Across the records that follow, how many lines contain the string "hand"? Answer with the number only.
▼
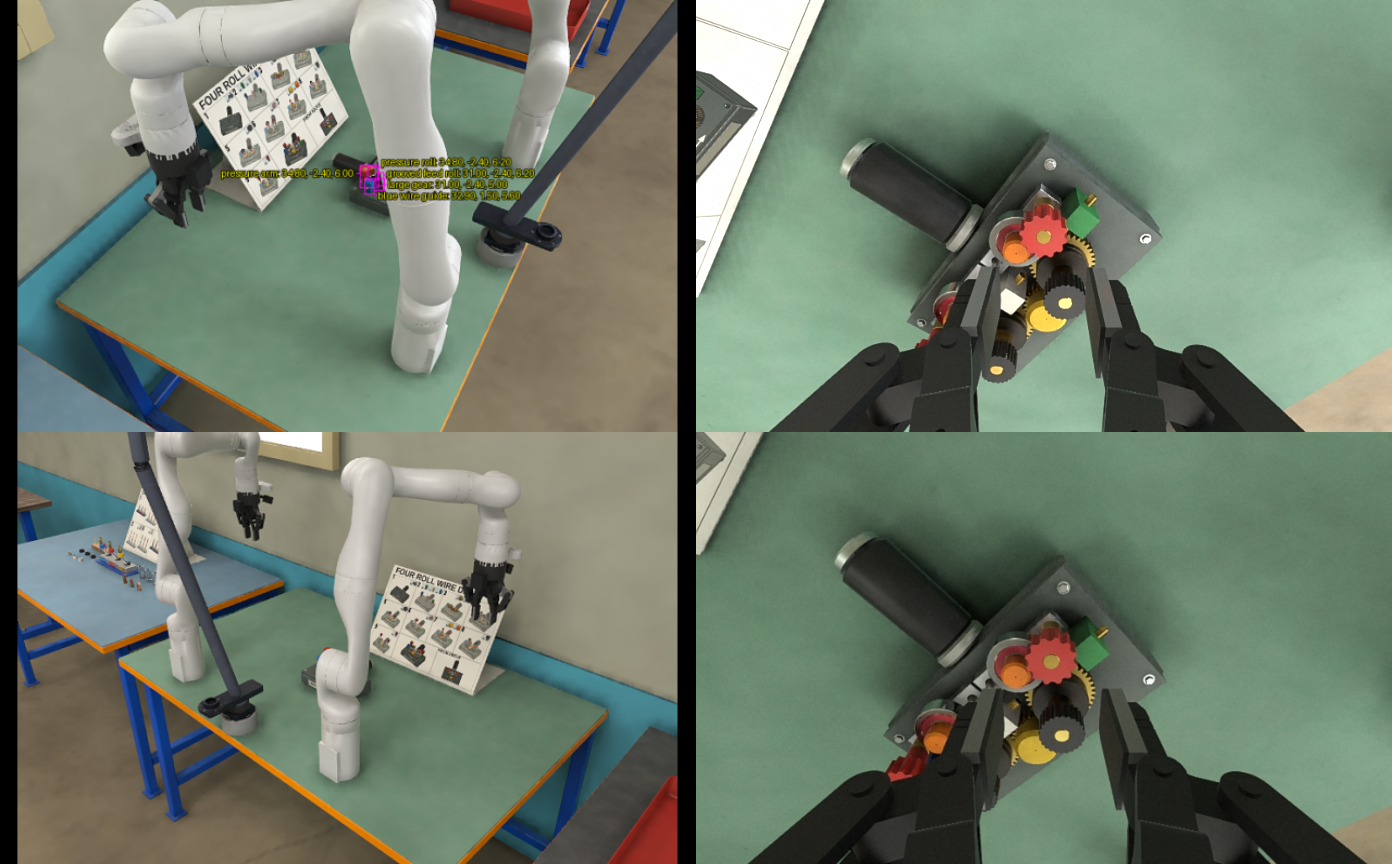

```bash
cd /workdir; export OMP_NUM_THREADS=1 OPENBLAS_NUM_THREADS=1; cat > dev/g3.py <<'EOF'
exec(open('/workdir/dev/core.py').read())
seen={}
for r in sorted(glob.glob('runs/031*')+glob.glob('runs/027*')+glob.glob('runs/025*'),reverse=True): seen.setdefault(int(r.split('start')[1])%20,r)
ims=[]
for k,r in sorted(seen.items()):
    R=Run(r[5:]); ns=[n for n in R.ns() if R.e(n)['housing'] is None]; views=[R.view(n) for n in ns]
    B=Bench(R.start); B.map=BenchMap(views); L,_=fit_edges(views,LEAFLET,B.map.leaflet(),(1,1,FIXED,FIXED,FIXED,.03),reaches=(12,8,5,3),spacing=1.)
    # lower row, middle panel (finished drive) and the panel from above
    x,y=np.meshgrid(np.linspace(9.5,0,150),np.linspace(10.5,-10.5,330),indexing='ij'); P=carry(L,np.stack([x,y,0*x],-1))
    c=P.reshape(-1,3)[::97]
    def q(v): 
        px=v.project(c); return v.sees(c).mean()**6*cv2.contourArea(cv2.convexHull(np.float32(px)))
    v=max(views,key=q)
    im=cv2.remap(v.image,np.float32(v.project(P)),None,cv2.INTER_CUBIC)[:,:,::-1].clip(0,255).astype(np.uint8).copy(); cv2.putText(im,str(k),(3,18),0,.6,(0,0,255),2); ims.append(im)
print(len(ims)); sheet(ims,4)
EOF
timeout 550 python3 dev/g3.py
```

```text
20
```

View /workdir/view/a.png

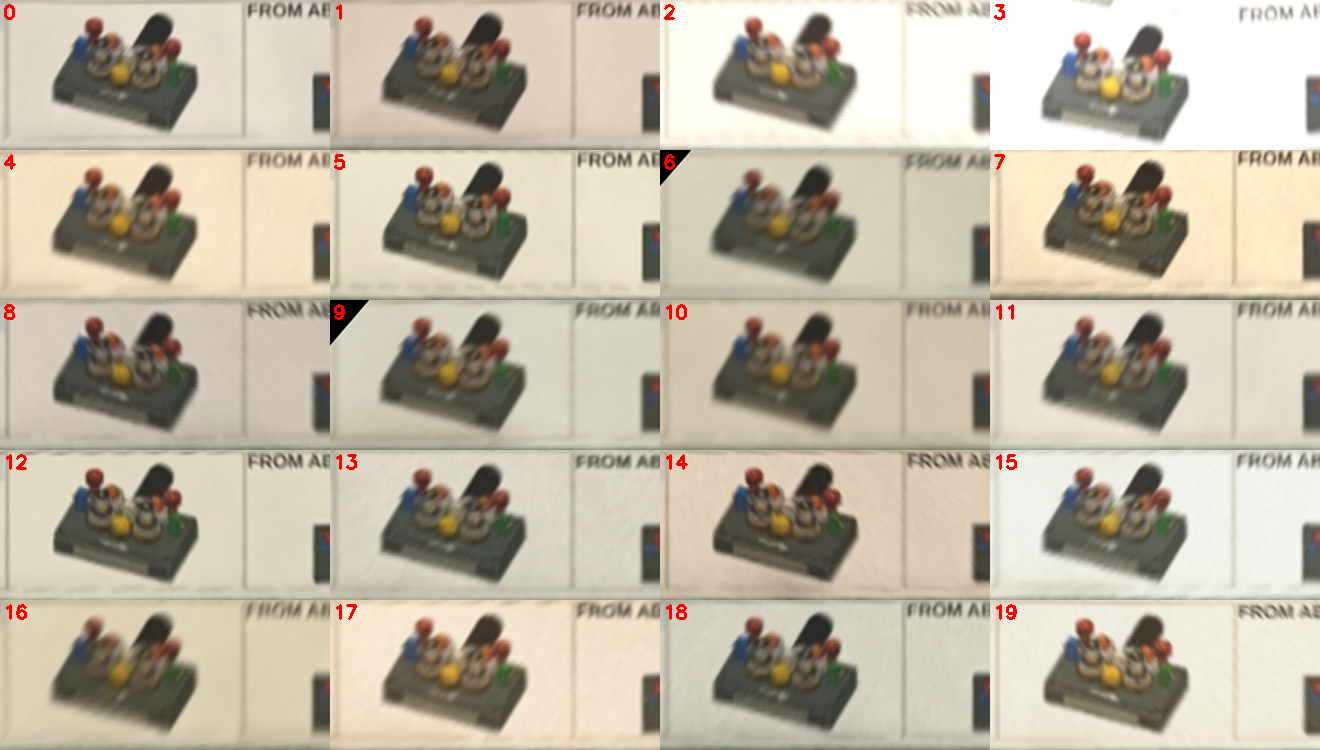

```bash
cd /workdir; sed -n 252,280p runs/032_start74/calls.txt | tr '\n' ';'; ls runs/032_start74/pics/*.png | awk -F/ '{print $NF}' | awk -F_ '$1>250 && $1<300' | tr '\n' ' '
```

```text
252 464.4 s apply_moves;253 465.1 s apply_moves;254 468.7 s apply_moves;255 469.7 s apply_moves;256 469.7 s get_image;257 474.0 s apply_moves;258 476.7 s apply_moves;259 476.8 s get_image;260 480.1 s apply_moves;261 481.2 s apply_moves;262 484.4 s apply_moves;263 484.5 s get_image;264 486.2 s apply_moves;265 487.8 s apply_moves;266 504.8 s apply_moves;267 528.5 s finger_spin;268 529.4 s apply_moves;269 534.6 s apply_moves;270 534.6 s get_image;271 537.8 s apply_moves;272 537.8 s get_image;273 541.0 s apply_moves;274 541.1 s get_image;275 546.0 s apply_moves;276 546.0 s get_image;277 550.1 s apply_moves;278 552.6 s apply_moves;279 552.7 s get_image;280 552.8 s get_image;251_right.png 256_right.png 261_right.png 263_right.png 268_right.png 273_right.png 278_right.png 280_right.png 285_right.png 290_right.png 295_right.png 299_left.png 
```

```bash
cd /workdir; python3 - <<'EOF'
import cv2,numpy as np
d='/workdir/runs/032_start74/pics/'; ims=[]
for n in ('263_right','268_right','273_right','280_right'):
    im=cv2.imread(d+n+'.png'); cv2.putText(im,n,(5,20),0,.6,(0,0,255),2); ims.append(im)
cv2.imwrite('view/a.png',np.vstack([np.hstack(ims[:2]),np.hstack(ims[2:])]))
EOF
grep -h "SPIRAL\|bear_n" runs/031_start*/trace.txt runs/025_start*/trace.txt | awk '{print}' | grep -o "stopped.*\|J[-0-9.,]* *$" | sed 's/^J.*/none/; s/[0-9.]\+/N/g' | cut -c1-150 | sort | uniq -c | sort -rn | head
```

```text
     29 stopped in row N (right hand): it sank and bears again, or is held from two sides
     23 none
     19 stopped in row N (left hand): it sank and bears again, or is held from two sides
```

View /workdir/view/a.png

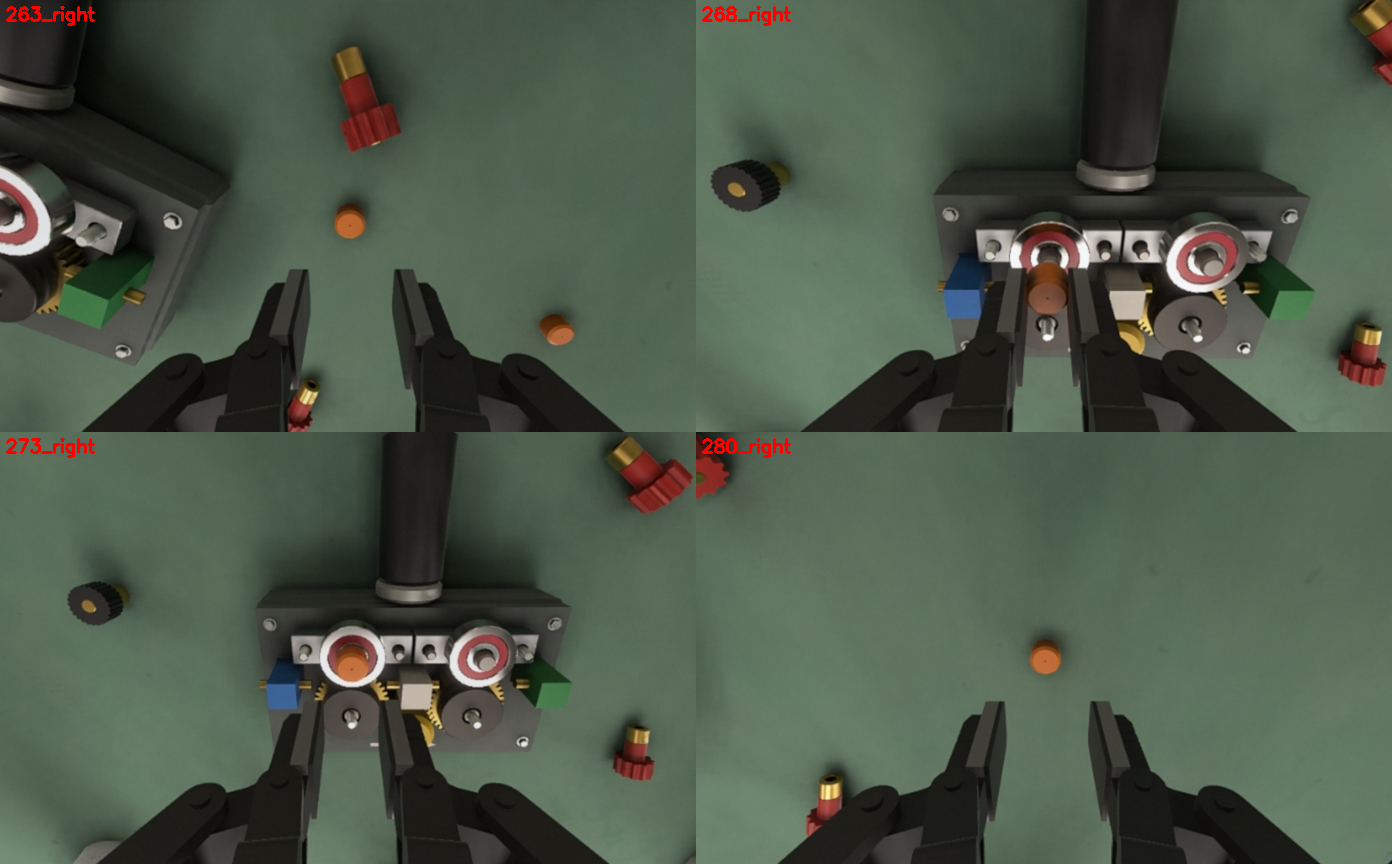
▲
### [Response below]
2